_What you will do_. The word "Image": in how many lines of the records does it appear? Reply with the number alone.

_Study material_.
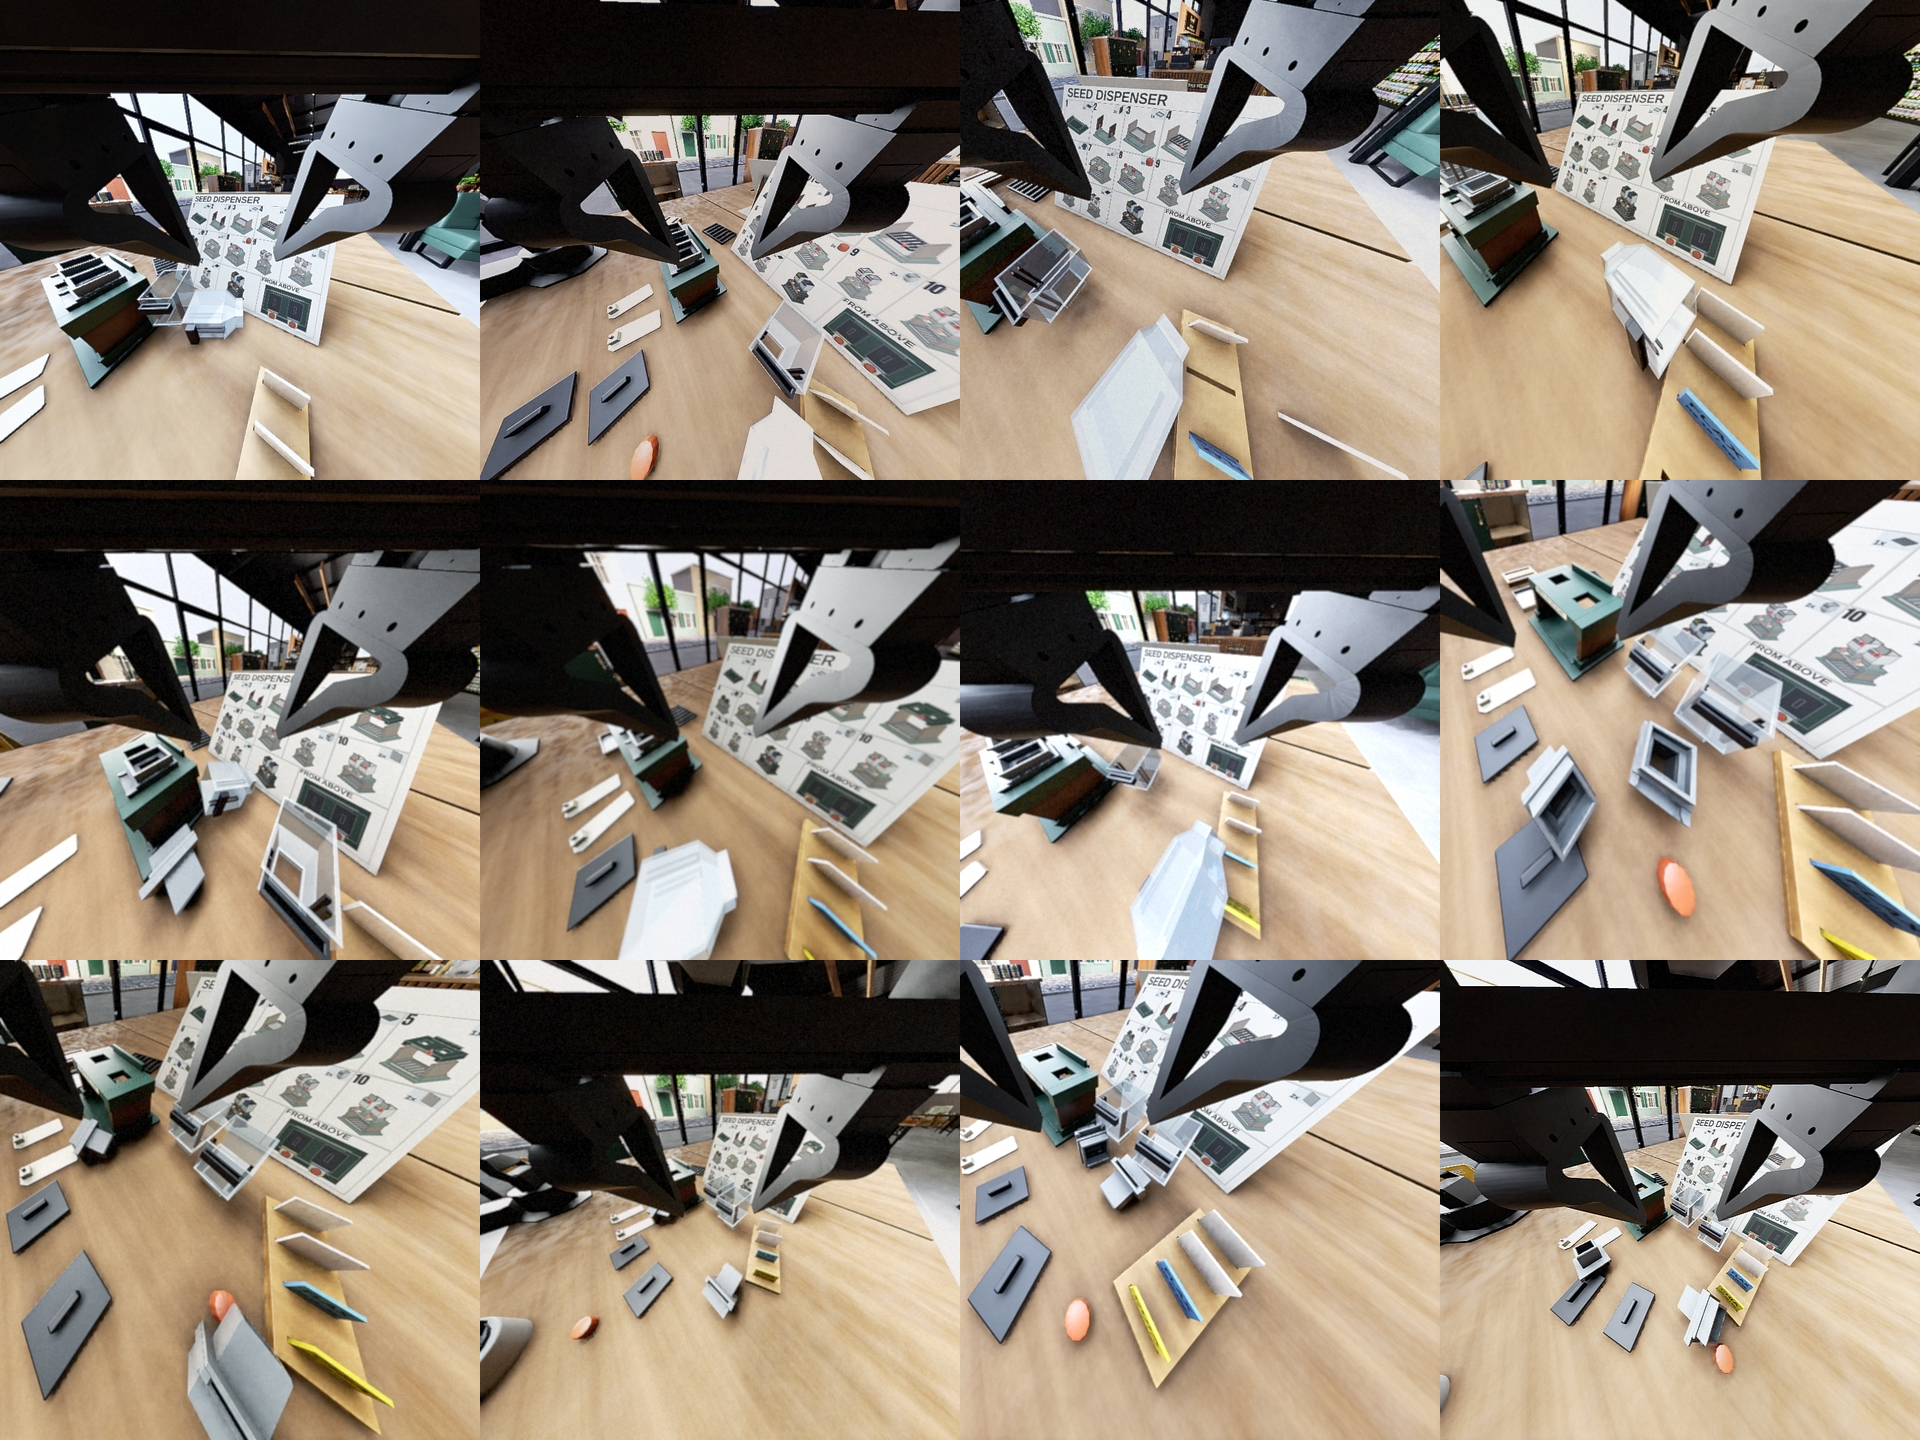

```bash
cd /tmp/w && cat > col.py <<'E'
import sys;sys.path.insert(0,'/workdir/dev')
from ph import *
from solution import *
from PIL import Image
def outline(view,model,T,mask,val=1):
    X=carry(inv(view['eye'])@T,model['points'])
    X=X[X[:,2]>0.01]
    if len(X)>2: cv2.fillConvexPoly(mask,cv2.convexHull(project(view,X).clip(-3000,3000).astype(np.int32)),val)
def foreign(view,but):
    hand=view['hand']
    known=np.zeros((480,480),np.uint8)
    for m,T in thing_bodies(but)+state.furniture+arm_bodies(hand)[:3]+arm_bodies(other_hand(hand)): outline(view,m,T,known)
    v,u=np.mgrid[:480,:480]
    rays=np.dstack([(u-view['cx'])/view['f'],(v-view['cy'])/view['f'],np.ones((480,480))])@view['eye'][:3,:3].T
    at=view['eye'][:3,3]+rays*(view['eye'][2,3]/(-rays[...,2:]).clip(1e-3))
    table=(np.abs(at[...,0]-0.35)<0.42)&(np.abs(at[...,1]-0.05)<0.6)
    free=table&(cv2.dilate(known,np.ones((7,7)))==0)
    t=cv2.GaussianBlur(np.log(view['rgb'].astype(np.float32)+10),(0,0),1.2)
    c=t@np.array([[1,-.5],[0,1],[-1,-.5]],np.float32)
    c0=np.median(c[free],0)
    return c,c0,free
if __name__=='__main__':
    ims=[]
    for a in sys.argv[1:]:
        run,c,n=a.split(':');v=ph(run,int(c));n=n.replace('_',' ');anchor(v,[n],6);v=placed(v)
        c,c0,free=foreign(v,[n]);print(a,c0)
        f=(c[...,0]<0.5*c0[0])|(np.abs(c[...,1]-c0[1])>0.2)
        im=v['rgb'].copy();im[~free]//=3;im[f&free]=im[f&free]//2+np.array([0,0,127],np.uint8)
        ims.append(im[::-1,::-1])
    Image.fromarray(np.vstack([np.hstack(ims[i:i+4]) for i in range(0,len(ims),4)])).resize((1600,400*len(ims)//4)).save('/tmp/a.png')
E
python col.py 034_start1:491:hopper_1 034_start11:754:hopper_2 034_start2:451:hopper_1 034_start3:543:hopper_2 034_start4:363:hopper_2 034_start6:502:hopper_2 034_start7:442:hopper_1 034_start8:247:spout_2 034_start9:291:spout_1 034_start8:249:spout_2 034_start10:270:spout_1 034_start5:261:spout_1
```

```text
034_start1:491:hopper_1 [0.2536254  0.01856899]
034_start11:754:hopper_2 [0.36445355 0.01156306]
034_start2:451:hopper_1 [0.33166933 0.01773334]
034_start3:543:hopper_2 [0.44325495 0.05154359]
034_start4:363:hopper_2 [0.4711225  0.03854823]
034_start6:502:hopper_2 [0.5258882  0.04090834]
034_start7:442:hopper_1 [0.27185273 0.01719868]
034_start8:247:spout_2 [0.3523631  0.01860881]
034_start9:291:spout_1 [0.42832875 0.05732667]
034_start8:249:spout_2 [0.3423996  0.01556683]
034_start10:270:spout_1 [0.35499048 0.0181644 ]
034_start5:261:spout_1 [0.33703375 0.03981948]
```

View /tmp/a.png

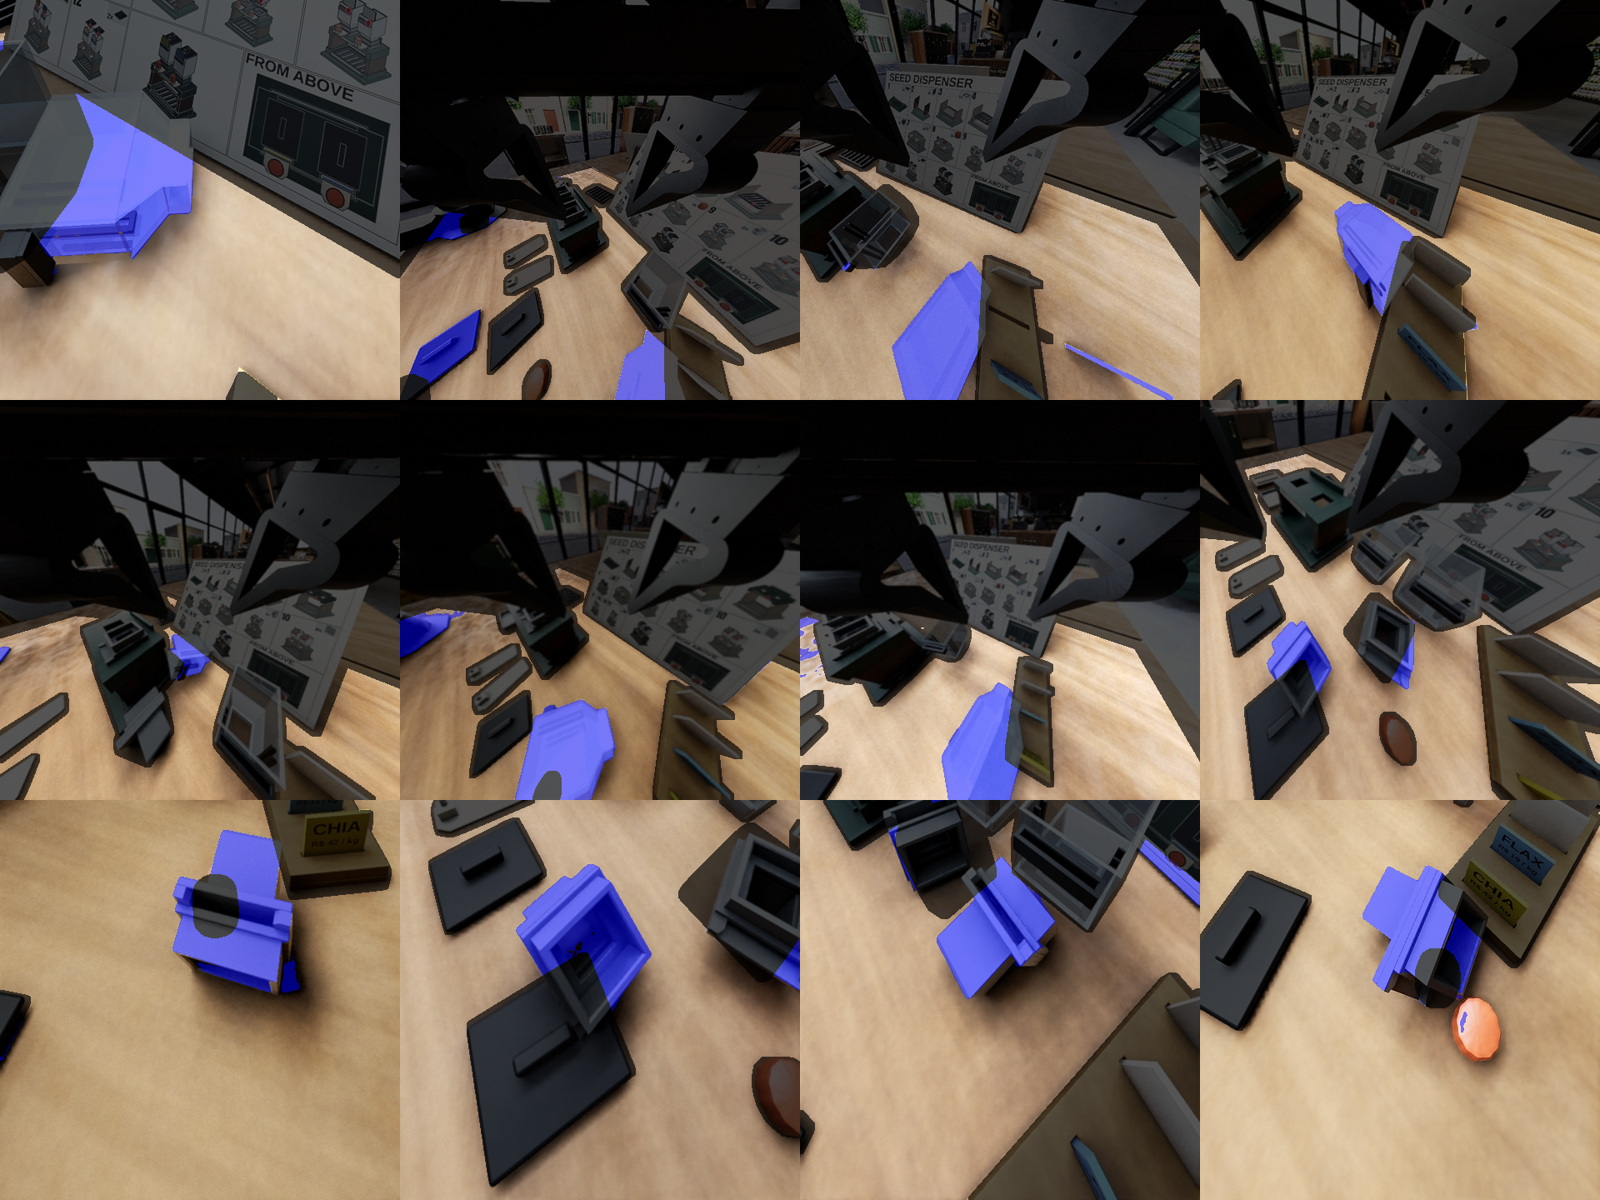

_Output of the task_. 2